The arrangement has already produced considerable symbolic fallout. Most notable was France’s decision to recall its Australian and US ambassadors in response to the AUKUS announcement of a nuclear-powered submarine program that spelled the end of French shipbuilder Naval Group’s multibillion-dollar contract with Australia. There are signs that this could lead to tangible setbacks for Europe’s cooperation in the Indo-Pacific. Paris has, for example, looked to frustrate progress on free-trade negotiations between the EU and Australia.
What’s most striking about these events is how they interrupted a years-long trend of intensifying engagement by Paris, Brussels and other continental capitals with the Indo-Pacific as both a region and a geopolitical construct. This interruption should be treated as a serious concern at both ends of the relationship, even if AUKUS might help alternatively bind a non-EU European country, the UK, and a global superpower, the US, to the very same region and construct.
The Indo-Pacific is an area of both vast and increasing opportunities and challenges, most of which are influenced by the continuing rise of China. Responding to regional dynamics is inevitably improved through burden-sharing, particularly when it engages largely like-minded partners and can leverage shared membership of institutional arrangements such as the US alliance system.
The release last week of a key document in this process of engagement, the EU strategy for cooperation in the Indo-Pacific, was largely lost in the wake of the AUKUS announcement. It establishes the bloc’s priorities and intended mechanisms for engaging on critical regional issues. Its priorities include promoting economic development and integration, maintaining regional security, protecting international supply chains, and mitigating and adapting to climate change—all of which have resonance with Indo-Pacific governments to varying degrees.
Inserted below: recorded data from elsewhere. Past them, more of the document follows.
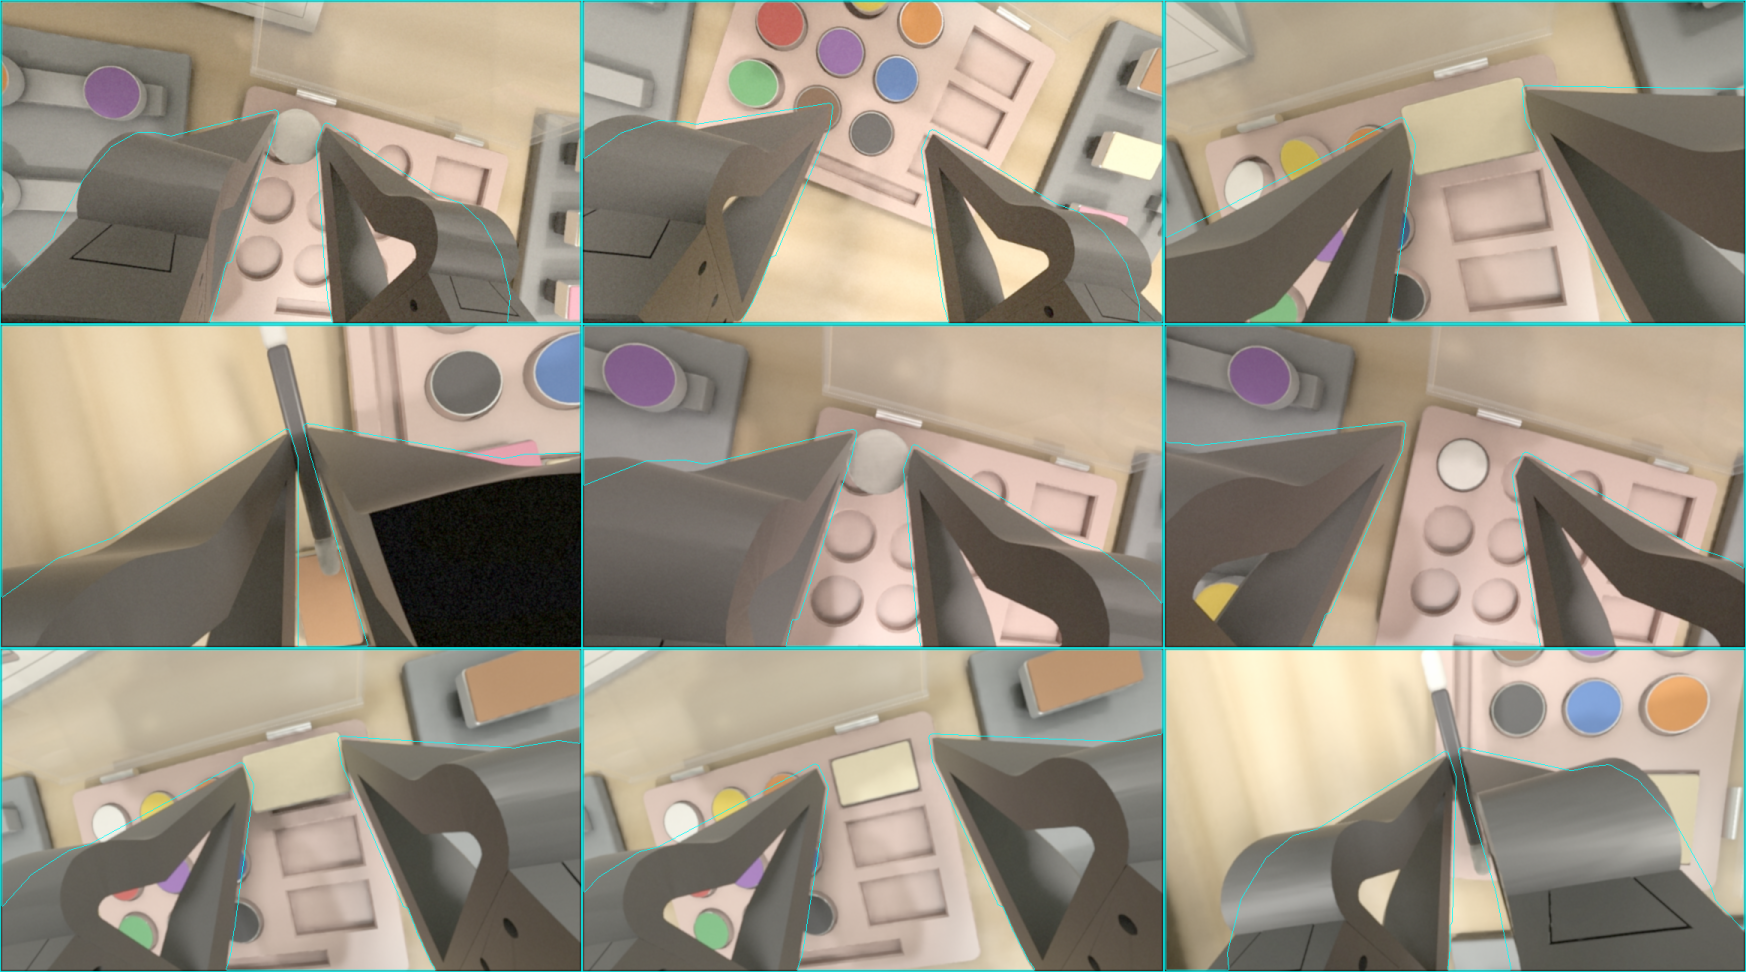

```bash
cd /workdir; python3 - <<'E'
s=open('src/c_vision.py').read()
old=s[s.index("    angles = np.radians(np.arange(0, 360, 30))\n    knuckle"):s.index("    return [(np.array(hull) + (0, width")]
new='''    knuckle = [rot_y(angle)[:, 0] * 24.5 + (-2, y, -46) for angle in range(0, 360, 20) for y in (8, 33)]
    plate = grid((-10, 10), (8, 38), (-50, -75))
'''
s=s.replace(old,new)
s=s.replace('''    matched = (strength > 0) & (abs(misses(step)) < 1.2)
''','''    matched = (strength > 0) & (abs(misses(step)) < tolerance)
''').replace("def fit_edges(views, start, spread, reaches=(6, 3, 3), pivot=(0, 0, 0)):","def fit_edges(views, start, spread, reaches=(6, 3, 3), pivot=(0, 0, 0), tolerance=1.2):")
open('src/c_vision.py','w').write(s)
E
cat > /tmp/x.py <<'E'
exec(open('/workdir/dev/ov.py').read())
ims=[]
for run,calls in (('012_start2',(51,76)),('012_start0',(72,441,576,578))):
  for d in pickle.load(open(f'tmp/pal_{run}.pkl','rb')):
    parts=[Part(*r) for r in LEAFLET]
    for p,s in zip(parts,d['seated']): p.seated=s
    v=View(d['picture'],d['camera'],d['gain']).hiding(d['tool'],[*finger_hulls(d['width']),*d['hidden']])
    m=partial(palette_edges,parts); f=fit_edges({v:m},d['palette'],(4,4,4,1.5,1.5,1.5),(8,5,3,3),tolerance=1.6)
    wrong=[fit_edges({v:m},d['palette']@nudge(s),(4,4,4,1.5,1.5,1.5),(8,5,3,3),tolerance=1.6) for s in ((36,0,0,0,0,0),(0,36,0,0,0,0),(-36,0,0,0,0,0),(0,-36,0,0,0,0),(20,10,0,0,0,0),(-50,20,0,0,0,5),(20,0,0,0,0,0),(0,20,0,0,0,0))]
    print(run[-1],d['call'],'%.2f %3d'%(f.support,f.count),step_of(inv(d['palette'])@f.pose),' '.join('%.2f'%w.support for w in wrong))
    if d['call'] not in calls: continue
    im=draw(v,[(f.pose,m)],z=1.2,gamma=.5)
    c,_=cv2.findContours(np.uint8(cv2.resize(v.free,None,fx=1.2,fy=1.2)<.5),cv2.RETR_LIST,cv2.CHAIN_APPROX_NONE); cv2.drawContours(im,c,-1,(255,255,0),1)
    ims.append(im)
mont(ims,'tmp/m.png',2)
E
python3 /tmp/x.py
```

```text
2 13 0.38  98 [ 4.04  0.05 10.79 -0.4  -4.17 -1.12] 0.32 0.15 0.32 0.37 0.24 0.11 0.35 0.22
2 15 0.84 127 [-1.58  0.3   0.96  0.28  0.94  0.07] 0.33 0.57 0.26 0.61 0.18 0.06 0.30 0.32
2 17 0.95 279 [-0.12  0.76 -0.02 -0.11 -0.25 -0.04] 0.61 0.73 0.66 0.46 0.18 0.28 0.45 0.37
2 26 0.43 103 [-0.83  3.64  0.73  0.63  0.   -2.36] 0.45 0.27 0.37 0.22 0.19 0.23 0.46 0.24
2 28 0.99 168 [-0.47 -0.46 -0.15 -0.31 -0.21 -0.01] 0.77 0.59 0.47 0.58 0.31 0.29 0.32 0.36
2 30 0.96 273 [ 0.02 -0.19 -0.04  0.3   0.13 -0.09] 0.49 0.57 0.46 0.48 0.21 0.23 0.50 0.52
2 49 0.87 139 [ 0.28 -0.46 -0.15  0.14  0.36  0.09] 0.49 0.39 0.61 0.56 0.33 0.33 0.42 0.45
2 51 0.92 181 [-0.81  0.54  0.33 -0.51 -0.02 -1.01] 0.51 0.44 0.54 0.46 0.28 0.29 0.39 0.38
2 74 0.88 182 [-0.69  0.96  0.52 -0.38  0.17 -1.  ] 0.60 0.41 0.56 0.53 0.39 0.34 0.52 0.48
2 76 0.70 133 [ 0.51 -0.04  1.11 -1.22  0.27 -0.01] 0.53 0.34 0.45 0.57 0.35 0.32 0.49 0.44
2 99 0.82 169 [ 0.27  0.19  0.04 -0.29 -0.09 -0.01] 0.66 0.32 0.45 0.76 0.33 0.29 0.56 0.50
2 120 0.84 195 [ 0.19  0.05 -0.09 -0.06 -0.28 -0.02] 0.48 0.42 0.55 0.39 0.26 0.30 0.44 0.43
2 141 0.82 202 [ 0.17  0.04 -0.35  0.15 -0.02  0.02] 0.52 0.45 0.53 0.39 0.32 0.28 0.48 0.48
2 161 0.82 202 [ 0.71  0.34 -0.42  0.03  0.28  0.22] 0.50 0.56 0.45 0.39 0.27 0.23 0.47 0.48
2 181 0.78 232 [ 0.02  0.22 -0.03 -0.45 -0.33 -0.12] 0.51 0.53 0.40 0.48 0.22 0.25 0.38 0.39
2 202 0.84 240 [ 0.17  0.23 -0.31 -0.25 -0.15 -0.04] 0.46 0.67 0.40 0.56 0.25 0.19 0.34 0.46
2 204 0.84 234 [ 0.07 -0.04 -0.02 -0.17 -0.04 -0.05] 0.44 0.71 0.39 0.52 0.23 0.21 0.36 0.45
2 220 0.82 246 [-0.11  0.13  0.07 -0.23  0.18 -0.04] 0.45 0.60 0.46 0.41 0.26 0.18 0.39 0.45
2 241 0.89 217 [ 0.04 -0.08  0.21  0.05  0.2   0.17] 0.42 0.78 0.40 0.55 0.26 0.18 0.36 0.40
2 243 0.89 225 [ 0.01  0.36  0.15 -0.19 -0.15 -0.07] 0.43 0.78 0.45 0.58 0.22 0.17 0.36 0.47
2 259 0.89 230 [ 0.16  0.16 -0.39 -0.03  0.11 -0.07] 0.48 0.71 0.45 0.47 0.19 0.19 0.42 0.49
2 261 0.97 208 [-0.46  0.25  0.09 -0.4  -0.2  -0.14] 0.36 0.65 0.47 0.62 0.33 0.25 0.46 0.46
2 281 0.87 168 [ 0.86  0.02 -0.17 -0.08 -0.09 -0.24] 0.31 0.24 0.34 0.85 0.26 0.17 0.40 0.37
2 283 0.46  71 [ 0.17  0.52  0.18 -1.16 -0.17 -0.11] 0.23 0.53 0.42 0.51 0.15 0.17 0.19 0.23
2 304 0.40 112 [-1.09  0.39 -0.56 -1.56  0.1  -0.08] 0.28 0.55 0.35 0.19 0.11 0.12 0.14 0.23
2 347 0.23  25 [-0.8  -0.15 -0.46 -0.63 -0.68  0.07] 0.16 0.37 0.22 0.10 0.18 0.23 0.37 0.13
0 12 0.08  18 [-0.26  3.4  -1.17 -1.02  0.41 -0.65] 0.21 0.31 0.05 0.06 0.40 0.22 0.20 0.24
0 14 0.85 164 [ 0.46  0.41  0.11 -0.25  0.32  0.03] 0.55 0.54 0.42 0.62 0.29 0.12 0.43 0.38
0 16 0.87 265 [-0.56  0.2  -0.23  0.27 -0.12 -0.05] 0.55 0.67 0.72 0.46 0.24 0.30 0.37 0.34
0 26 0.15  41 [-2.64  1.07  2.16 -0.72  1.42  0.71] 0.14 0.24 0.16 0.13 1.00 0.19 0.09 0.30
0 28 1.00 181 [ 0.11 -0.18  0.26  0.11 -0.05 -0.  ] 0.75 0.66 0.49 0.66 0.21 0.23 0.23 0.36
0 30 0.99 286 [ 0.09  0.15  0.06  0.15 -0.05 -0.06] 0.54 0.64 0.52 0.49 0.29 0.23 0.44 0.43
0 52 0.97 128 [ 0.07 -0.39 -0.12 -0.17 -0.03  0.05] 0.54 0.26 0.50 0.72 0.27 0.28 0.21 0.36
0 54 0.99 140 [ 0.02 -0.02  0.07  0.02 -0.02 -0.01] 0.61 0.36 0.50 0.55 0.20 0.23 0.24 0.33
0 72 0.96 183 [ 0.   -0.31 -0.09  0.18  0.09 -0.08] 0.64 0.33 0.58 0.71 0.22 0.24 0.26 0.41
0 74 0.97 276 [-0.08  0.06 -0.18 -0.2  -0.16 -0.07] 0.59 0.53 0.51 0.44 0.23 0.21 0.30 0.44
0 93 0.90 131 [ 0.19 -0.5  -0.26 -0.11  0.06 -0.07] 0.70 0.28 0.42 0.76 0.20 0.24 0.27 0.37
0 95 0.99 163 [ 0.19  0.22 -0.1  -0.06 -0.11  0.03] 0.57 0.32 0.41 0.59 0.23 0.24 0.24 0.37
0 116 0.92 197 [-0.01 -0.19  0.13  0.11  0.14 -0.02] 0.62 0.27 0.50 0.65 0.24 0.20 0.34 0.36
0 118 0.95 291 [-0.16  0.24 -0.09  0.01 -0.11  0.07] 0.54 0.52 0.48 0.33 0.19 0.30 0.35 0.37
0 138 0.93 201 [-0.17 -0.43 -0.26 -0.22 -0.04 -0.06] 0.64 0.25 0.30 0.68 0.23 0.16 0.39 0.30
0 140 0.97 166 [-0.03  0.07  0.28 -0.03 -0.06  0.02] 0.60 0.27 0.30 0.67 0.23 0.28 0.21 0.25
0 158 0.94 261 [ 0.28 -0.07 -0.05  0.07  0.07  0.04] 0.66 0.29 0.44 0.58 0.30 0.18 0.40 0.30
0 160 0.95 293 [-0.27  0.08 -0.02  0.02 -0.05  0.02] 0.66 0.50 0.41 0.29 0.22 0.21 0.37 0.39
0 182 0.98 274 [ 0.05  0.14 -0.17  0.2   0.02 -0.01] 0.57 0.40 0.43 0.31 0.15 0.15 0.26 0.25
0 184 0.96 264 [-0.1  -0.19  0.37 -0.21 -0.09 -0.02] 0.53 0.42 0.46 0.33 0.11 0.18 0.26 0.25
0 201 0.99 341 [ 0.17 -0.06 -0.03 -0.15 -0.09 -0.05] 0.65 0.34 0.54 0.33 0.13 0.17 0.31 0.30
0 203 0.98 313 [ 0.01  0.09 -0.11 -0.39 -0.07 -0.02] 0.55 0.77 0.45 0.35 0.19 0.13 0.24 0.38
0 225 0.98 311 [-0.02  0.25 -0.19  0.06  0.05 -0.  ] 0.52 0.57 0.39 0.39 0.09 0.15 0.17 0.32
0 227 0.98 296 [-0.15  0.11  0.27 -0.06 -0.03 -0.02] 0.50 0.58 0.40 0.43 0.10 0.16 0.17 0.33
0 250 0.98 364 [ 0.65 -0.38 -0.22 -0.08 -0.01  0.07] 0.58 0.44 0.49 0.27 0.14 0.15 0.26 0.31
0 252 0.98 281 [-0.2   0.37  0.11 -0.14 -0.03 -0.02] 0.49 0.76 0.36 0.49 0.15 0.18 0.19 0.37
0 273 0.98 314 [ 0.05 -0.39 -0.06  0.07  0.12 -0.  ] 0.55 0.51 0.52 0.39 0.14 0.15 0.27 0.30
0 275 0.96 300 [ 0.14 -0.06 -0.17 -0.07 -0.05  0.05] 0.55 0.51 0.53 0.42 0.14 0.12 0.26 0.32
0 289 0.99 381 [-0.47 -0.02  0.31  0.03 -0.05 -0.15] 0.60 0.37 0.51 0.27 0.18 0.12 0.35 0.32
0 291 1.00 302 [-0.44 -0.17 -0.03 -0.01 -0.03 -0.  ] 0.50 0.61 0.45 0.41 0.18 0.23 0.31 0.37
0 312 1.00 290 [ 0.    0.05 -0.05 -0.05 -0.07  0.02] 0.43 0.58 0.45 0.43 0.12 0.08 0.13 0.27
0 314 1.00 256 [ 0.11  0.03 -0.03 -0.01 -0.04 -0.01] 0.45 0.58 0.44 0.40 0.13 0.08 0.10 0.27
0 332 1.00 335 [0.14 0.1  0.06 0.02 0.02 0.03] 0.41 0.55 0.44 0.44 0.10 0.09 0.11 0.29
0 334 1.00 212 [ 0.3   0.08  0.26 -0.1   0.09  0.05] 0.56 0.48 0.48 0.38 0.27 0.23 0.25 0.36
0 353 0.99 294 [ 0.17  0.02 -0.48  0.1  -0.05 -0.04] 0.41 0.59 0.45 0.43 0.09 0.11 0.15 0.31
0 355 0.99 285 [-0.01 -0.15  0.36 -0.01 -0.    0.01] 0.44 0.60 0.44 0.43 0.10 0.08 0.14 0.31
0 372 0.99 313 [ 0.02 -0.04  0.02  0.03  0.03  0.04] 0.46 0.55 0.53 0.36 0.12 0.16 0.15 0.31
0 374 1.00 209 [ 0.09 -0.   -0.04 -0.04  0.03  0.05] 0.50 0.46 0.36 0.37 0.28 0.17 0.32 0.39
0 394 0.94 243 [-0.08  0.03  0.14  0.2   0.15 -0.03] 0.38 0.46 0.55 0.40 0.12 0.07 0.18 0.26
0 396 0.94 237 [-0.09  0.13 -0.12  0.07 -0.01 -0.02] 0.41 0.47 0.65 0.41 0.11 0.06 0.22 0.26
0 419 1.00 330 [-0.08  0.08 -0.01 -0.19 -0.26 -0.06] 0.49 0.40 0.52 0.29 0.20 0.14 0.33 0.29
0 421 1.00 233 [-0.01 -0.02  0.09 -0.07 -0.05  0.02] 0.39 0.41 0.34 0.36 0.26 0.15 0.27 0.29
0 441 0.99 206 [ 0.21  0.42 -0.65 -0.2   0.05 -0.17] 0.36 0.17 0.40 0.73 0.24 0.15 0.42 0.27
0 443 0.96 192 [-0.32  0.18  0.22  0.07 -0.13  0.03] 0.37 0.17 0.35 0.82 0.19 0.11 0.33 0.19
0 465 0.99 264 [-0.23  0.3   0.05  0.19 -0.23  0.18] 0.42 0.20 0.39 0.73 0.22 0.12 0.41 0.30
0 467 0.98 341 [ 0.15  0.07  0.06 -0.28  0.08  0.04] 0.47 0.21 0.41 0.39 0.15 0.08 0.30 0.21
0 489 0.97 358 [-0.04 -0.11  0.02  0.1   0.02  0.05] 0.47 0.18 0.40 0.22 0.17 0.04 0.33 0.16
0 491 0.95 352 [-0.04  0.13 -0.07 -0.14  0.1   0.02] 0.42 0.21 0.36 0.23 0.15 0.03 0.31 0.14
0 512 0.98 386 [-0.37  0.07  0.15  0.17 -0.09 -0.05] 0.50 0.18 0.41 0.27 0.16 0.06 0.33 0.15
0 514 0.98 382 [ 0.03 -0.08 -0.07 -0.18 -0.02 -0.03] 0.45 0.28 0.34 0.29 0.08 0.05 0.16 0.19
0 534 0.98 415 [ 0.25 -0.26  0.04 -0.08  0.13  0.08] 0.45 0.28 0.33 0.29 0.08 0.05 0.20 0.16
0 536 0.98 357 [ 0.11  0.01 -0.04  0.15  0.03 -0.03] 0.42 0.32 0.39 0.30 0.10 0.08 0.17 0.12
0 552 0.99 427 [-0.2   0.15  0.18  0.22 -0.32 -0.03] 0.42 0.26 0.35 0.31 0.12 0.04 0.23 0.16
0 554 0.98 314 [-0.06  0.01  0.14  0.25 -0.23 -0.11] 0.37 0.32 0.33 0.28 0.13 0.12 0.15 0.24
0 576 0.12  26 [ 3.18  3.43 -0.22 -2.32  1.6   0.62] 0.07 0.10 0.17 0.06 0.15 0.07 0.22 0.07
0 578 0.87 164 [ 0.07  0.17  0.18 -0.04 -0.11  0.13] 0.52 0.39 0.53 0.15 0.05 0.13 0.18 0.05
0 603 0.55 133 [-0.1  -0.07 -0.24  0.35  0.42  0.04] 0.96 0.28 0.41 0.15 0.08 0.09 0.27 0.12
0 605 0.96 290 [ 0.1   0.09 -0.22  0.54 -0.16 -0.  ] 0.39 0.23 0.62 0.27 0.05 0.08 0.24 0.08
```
The EU and its member states are actively pursuing partnerships with Indo-Pacific countries to advance common commercial and strategic interests. Though incipient, their engagement is well founded. France has a direct national interest through several of its overseas territories; 1.5 million of its citizens and most of its large exclusive economic zone are found in the Indo-Pacific. Others, such as Germany, and the EU as a whole, are acting with more generalised but still genuine concern for the health of their deeply connected economies and the international rules-based order.
European–Indo-Pacific partnerships have already advanced past the rhetorical stage. The German frigate Bayern, for example, is currently participating in joint military exercises in the region 20 years after Berlin last had an Asian naval presence. Diplomatic partnerships such as the France–India–Australia trilateral have also been formed. EU–ASEAN ties have advanced through several channels, laying the groundwork for potential game-changers such as a region-to-region free trade agreement.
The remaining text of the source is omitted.